Esa semblanza de Chávez le demandó entre las 10 de la noche del viernes y las 5 de la mañana del sábado. Una frase no le sonó mientras corregía el texto, leyéndolo en voz alta, hasta que desde Venezuela me confirmaron que un puesto de mando de Chávez había sido improvisado en “el Museo Histórico de La Planicie”. Otra pausa del trance en que lo mantuvo este coronel fue para confirmar con el entonces ayudante de Chávez cuál era su posición favorita en el diamante de béisbol. El maestro traía anotado en su libreta que por “la pelota caliente” cambió su vida y su destino el día que entró a la academia militar de Barinas sólo porque “era el mejor modo de llegar a las grandes ligas”. El teniente me dijo desde Caracas que aunque “el comandante” soñaba con ser cátcher mostró más cualidades como primera base. García Márquez optó por escribir que fue un “cátcher de primera”.
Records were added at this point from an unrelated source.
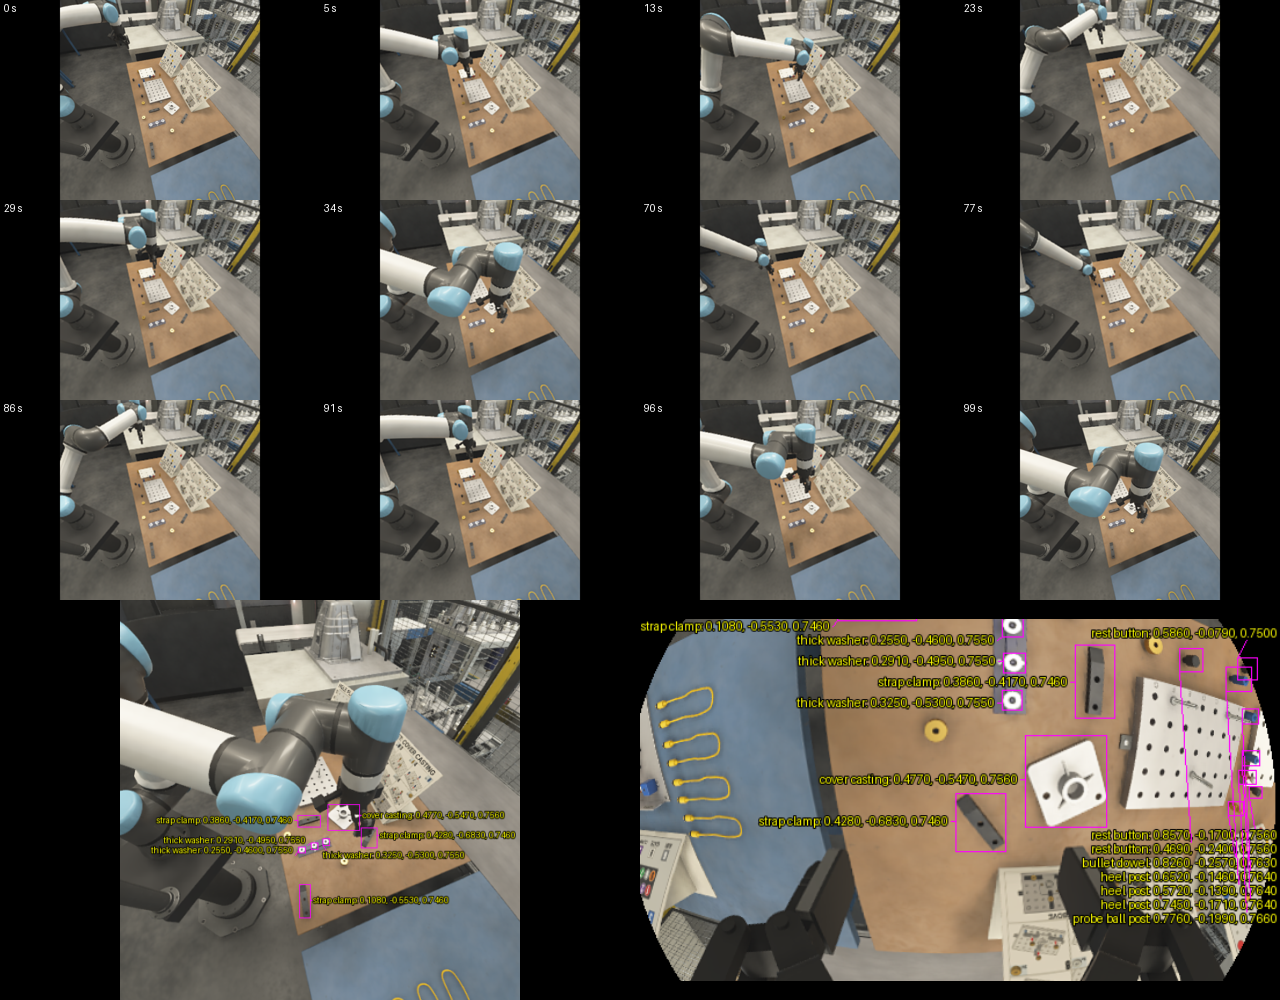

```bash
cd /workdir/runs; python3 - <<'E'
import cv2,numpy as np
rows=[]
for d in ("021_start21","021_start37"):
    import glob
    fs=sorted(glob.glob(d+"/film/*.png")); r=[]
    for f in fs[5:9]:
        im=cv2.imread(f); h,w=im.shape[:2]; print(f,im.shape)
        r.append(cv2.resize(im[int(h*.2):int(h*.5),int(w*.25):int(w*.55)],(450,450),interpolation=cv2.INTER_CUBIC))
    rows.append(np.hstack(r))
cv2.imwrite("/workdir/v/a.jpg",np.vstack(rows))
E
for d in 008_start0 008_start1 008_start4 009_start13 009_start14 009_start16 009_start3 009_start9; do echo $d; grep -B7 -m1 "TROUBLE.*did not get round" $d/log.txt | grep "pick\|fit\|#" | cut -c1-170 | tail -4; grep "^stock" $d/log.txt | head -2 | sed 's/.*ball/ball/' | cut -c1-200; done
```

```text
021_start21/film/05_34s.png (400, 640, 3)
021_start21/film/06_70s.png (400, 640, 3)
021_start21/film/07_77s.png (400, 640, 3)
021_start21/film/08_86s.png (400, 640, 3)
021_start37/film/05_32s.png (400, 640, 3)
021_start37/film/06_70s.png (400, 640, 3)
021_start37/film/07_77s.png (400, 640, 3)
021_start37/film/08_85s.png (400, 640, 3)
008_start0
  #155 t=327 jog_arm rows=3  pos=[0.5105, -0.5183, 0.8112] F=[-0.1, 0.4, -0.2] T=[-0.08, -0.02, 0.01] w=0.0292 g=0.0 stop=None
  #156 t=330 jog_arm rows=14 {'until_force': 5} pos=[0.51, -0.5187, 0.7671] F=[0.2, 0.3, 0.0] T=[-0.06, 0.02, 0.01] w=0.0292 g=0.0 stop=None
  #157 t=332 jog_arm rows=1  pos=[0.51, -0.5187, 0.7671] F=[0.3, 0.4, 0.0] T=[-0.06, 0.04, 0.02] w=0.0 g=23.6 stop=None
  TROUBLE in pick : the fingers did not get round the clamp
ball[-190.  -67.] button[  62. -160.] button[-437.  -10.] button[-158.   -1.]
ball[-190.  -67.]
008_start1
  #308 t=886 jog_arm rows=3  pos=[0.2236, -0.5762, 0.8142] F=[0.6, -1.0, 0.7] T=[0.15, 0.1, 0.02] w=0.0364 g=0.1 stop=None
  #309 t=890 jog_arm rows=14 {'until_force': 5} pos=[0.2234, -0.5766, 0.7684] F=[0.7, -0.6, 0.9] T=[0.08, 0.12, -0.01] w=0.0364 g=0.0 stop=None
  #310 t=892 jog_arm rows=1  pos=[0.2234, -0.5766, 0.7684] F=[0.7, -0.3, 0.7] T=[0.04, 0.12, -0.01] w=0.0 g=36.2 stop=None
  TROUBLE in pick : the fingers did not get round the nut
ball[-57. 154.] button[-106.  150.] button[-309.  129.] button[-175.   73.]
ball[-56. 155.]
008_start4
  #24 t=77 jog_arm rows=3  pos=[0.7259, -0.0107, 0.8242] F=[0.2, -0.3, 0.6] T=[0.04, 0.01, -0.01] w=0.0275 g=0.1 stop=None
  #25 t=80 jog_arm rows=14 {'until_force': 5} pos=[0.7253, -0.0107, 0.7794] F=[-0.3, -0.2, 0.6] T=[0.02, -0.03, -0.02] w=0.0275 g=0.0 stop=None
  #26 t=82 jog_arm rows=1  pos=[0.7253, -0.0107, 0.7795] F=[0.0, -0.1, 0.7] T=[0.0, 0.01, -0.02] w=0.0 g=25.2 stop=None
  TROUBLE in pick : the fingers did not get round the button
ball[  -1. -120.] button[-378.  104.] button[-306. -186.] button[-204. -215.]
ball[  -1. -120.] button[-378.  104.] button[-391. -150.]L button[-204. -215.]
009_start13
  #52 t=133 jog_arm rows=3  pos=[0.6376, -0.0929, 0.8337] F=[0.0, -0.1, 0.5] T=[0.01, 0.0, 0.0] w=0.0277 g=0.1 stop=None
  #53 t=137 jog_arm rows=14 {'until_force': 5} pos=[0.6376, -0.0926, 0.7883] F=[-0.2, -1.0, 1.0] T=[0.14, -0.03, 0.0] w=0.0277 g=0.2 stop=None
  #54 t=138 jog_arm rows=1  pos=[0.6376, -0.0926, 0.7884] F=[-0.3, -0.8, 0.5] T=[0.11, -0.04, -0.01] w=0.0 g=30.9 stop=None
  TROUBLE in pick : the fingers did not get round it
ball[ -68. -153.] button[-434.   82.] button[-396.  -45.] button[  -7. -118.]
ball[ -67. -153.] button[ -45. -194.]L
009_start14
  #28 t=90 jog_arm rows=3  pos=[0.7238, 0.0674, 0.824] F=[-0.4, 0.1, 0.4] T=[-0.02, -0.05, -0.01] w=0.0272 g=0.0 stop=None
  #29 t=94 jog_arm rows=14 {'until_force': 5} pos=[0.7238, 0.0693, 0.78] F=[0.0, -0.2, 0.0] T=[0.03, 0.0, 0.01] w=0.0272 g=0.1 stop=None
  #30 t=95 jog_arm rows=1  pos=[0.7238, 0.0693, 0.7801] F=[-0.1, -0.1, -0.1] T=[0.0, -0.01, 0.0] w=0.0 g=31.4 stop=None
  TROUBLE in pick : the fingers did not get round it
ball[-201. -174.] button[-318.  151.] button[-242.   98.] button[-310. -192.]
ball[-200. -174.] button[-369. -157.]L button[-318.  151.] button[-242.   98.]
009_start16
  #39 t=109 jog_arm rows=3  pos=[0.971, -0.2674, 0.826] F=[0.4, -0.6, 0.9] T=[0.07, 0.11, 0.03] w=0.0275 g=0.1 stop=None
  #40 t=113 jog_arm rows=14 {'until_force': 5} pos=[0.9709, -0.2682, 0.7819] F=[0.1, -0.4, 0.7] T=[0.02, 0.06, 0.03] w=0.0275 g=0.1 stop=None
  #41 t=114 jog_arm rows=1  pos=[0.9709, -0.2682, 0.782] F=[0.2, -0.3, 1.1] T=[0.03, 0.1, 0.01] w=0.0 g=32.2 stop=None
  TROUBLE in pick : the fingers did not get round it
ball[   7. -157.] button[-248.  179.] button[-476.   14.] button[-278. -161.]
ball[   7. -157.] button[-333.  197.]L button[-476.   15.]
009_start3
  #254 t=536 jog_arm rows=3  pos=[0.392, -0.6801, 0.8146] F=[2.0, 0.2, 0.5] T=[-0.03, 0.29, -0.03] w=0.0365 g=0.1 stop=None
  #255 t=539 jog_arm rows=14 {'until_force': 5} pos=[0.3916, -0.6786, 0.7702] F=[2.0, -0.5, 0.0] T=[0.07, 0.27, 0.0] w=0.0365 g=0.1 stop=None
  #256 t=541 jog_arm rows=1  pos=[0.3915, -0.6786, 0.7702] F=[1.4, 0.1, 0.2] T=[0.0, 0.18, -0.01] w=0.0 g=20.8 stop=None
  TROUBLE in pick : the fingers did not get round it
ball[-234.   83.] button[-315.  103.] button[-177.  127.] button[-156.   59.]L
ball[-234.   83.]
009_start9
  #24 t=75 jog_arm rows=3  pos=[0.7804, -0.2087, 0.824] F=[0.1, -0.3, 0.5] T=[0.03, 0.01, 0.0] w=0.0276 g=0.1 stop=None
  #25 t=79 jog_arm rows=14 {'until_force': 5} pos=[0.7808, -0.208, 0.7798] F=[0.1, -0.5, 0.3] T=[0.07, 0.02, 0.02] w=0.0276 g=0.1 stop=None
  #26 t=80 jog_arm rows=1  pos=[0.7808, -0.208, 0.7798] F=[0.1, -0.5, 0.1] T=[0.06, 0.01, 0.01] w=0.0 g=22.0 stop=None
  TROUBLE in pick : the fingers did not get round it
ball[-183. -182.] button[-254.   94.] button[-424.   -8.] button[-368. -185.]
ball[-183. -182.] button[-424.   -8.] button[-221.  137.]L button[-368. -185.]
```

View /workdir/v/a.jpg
Esto para recordar por qué al cierre de nuestra entrevista, Chávez se detuvo frente a una vieja pelota de béisbol guardada en una urna de cristal. La sacó y me la mostró sin dejármela tocar: estaba autografiada por los golpistas que lo acompañaron en la primera intentona para tomarse el poder en 1992. El jugador zurdo acomodó los dedos sobre ella como si fuera pitcher y de ese lanzamiento “de doble costura” dependiera la serie mundial, y dijo: “Compañero: ¡comenzó el juego definitivo! Esta revolución la ganamos así sea en extrainning”. Así fue hasta septiembre de 2011 cuando el “soldado blindado”, que impresionó al Nobel con su “cuerpo de cemento armado”, cantó en rueda de prensa su propio out: “Un cáncer del tamaño de una bola de béisbol”.